Saga (Vaughan/Staples) 11. Tome 11

A lana, Hazel et Squire ont tout perdu. Sans moyen de transport et sans logement, ils vivotent tant bien que mal. Alana multiplie les petits jobs, plus ou moins légaux, afin de dégager assez de cash pour pouvoir quitter ce trou. Hazel et Squire mènent une vie de gamins des rues, jamais loin du basculement irréversible du mauvais côté de la loi. Pendant ce temps, très loin d'eux, d'anciennes connaissances tissent des alliances contre nature pour retrouver les fugitifs.

Après un hiatus de plusieurs années, Saga a repris, s'offrant un saut dans le temps de quelques années. Le plaisir de retrouver cet univers si particulier est indéniable. La série a indubitablement conservé son ADN, que ce soit graphiquement ou narrativement. Le monde imaginé par Fiona Staples et Brian K Vaughan est toujours aussi délirant, quitte à proposer des personnages au design parfois proche du ridicule. Cette exubérance fait évidemment partie intégrante de l'identité de cette bande dessinée. Le dessin lui-même intègre cette étrange artificialité, comme s'il résultait parfois d'un empilement mécanique de calques photoshop. Les personnages donnent parfois l'impression d'être simplement collés sur des décors, à l'instar d'acteurs se démenant face à un écran vert. Le contraste entre la fluidité du trait et une mise en couleur qui pourrait être qualifiée d'hideuse contribue à un résultat au charme kitsch indéfinissable.

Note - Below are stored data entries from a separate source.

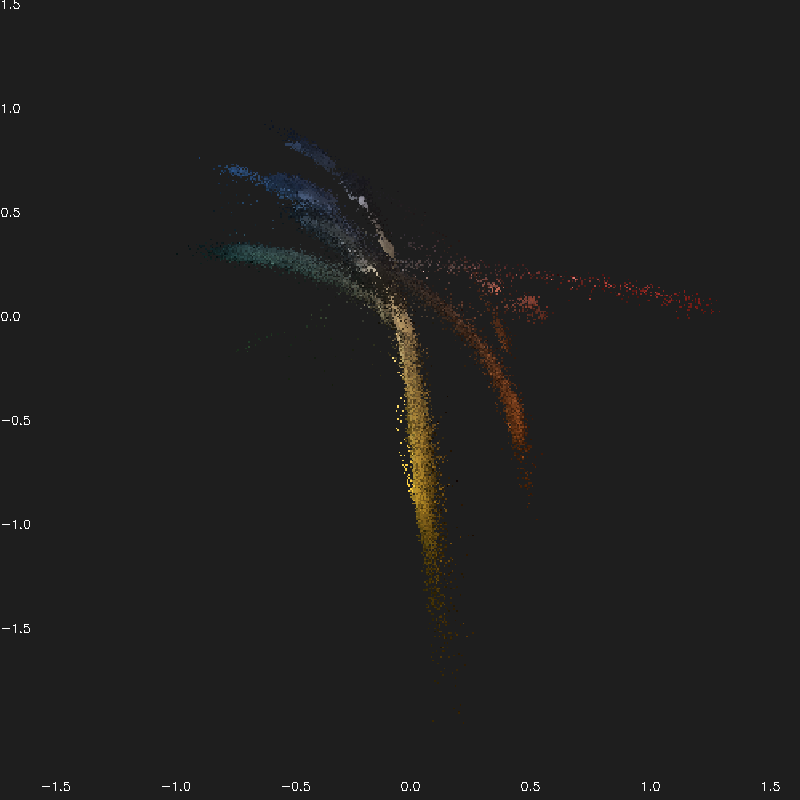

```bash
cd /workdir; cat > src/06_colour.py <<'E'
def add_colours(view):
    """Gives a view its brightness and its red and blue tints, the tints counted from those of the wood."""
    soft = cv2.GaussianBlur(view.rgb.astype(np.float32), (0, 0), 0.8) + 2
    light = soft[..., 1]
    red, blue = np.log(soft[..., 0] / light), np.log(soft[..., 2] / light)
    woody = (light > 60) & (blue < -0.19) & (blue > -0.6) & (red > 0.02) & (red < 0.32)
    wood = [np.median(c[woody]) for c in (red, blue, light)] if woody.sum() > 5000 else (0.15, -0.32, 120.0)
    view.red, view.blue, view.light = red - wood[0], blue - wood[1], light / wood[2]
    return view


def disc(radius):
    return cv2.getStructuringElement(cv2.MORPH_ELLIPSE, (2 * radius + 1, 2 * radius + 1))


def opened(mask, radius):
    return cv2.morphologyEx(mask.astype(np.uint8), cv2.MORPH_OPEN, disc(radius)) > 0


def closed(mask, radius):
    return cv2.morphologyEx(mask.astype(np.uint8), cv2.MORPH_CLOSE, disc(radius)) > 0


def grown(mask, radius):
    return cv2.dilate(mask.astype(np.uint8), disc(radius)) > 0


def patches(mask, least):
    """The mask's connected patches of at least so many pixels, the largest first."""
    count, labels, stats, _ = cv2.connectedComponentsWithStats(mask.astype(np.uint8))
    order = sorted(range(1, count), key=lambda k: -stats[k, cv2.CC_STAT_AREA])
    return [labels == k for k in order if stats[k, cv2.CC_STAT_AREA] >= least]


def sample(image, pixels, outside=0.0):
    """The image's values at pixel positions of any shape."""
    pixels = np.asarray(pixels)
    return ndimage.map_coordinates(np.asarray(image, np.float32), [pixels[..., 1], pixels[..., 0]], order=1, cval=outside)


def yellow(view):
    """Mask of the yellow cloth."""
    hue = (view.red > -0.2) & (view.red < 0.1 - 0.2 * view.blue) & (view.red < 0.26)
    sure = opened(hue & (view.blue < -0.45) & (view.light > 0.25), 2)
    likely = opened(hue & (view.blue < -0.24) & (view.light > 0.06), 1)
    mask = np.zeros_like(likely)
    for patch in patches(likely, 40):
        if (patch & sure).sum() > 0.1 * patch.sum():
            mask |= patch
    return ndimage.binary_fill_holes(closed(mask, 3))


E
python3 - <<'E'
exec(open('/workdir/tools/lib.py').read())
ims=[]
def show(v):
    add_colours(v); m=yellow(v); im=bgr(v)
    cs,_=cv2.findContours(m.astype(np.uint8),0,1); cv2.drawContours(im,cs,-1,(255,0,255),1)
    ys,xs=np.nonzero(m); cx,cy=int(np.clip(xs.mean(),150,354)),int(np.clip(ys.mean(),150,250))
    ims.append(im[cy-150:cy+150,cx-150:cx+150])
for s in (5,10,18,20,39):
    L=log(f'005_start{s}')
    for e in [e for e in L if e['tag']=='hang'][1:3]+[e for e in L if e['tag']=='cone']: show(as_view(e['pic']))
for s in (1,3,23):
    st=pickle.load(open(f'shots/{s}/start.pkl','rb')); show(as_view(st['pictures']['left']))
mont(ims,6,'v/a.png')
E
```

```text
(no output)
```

Le scénario continue de mélanger une voix off, celle d'Hazel, sur un registre très intimiste et des passages qui basculent du burlesque à une violence débridée avant de glisser vers le tragique. Le récit reste imprévisible, mélangeant tous les genres pour composer un brouet qui peut paraître peu engageant de prime abord. Pourtant, il possède ce curieux goût de revenez-y quand vous y avez gouté. Le bestiaire est extravagant. L'univers propose un curieux melting pot de science-fiction et de magie sans réel équivalent. Rares sont les séries qui se permettent de surprendre un personnage dans une situation aussi embarrassante que celle d'Alana dans ce tome, et ce avec un naturel confondant.

Malheureusement, depuis la reprise, l'intrigue semble faire du surplace. Le nombre grandissant de personnages, plusieurs faisant leur retour dans ce onzième tome, ne facilite pas le rythme. Cette relative lenteur peut aussi s'expliquer de manière plus prosaïque par le nécessaire travail de deuil que doivent opérer les héros. Ce processus est au cœur des enjeux des deux derniers épisodes. Ce choix est cohérent avec le ton général de l’œuvre, qui explore des planètes exotiques ET de grands questionnements sur la vie et la mort. Ces derniers ne diffèrent finalement pas significativement entre des humains ou les natifs de Continent, Couronne ou n'importe quel autre peuple rencontré dans ces pages. Cet épisode semble donc être un tome de transition. Il se conclut malgré tout sur suffisamment d'éléments pour suggérer que l'action va reprendre dès le prochain recueil.